Ever since 2013, carriers have been instituting a new method of holding customers besides the traditional annual or bi-annual contracts. The top four carriers have all instituted some kind of early upgrade program, designed for the tech-savvy consumer who wants to upgrade their phone frequently. These plans, T-Mobile Jump, AT&T Next, Verizon Edge, and Sprint Easy Pay. While we have done a comparison like this before, things have changed. What I am going to do here is explain what these plans mean, what you are getting from them, and how your money is being spent.
Generally, all these plans have the same basic structure. What you get from the carrier is a form of interest-free financing that divides the cost of the phone up among a given period, which traditionally is anywhere from 20-24 months. The Sprint and T-Mobile plans make you pay a down payment on the phones in order to help reduce your monthly fee. T-Mobile charges you $10/month to get on the Jump train and to cover you through their device insurance (which typically costs $8/month if you aren't on Jump). Should you want to back out of the deal, you will pay the remaining balance on your phone, and then it is yours. If you want to upgrade your device, it works the same on all four carriers: you trade in your phone (which neutralizes the balance you had left over) and then you pick a new one, starting the cycle all over again. What I am going to do with some help from The Verge, is look at a real life situation here. For the sake of the example, lets say I want to get a new 16GB iPhone 5S (boo! hiss!) when my contract is up.

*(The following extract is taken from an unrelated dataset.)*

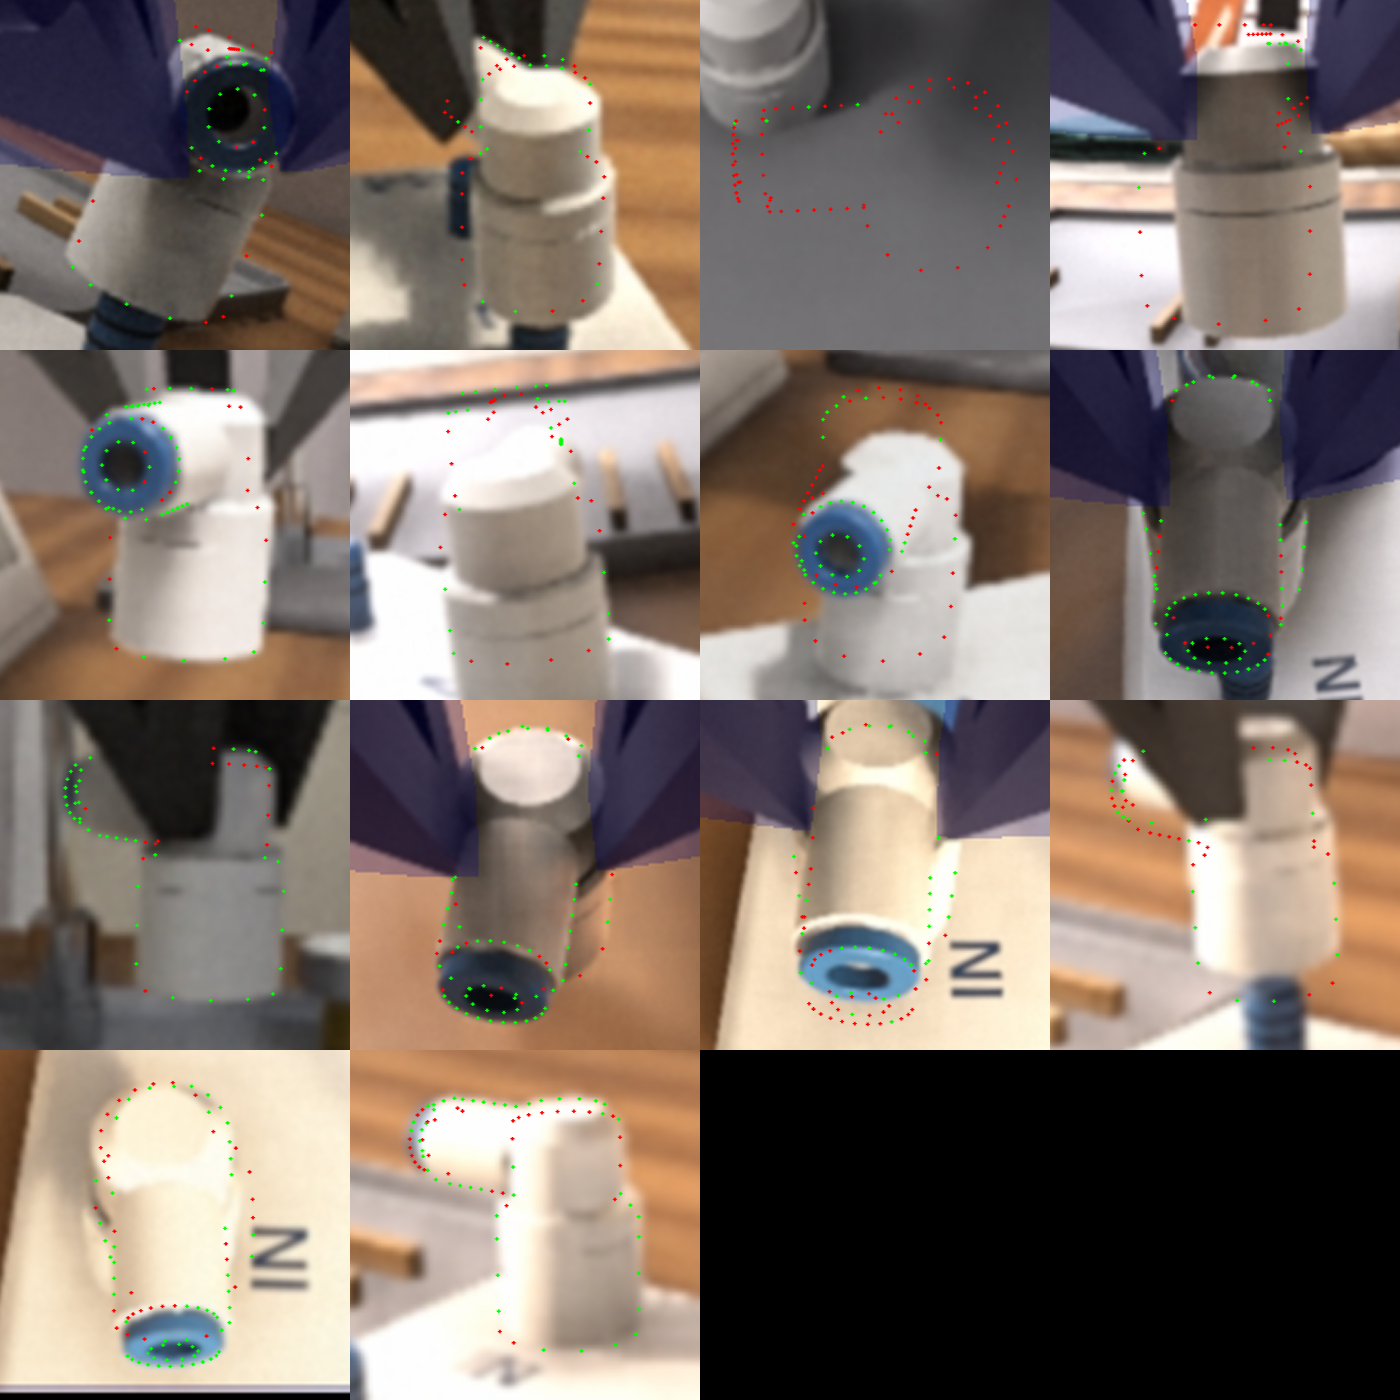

The reason I say to use the iPhone is because it is very pricey, so the numbers when divided won't be very small, allowing for a more obvious difference. Let's first look at what each plan does when you want to upgrade once a year:
Now what just happened was a similar plan was calculated for each carrier. T-Mobile was done with a Simple Choice Plan with 2.5GB of data. On Verizon, you see the More Everything 2GB plan , and on their rival AT&T there is the 2GB Mobile Share Value plan. For Sprint, the only plan that you can do an early upgrade on is the Framily Plan, which comes with unlimited data. While this is nice, it is very important to remember that Sprint's 4G high-speed network is nowhere near as common as the others, and their 3G speeds are terribly slow (speaking from experience). Now with this plan, you are waiting a year to upgrade your device. This means that you will be spending your hard-earned cash on a larger portion of the phone. now T-Mobile and Verizon offer an alternative that can save you money... upgrading every six months.
Disclaimer: The total cost for T-Mobile should read $2,814 rather than the printed $2,328. The original printed number is the cost on the original version of Jump, which has since changed.
These plans look pretty good, right? Well, you would be correct. The biggest downfall of these plans is that you do not get to keep your phone, which you could theoretically resell and get some cash out of it. On average, a year old smartphone could ring up to around $300, which really only affects you if you like to sell your devices. If, for some reason, you prefer to keep your old handsets, or just recycle them, than these plans are not a bad choice. With all the recent changes that have been happening to data planning and pricing, it would not surprise me one bit if these chart were obsolete by the end of next month. Also, if you go for a larger data plan on AT&T or Verizon, your costs could be very different from what we have here, since they have been giving bonuses for those who opt for 10GB or larger data plans. Sprint also has an interesting possibility, since if you get more than 7 people on one Framily Plan it only costs $25 a line rather than $55 a line for the individual plan, excluding the $20 unlimited data charge and annual Easy Pay upgrades.
T-Mobile's plan is unsurprisingly the best deal available. If you are looking to upgrade once a year, the savings will be minimal, but the plan does include insurance. T-Mobile just announced a change (which explains the error in the chart) that makes their twice-a-year deal a little bit less of a bargain, but the point is that it still includes insurance. Basically, what we see here is that if you are planning to upgrade your phone once a year, you really will not gain that much from these plans, especially when you consider the resale value of your phone. If you don't want to sell your old phone, then one of these plans might just be what you were looking for. The twice-a-year plans offered by T-Mobile and Verizon is quite a deal as opposed to going about it the old fashioned route. So if you want to try out a new phone every six months, and you want to do it in the most economically friendly fashion, this method may just be the one for you!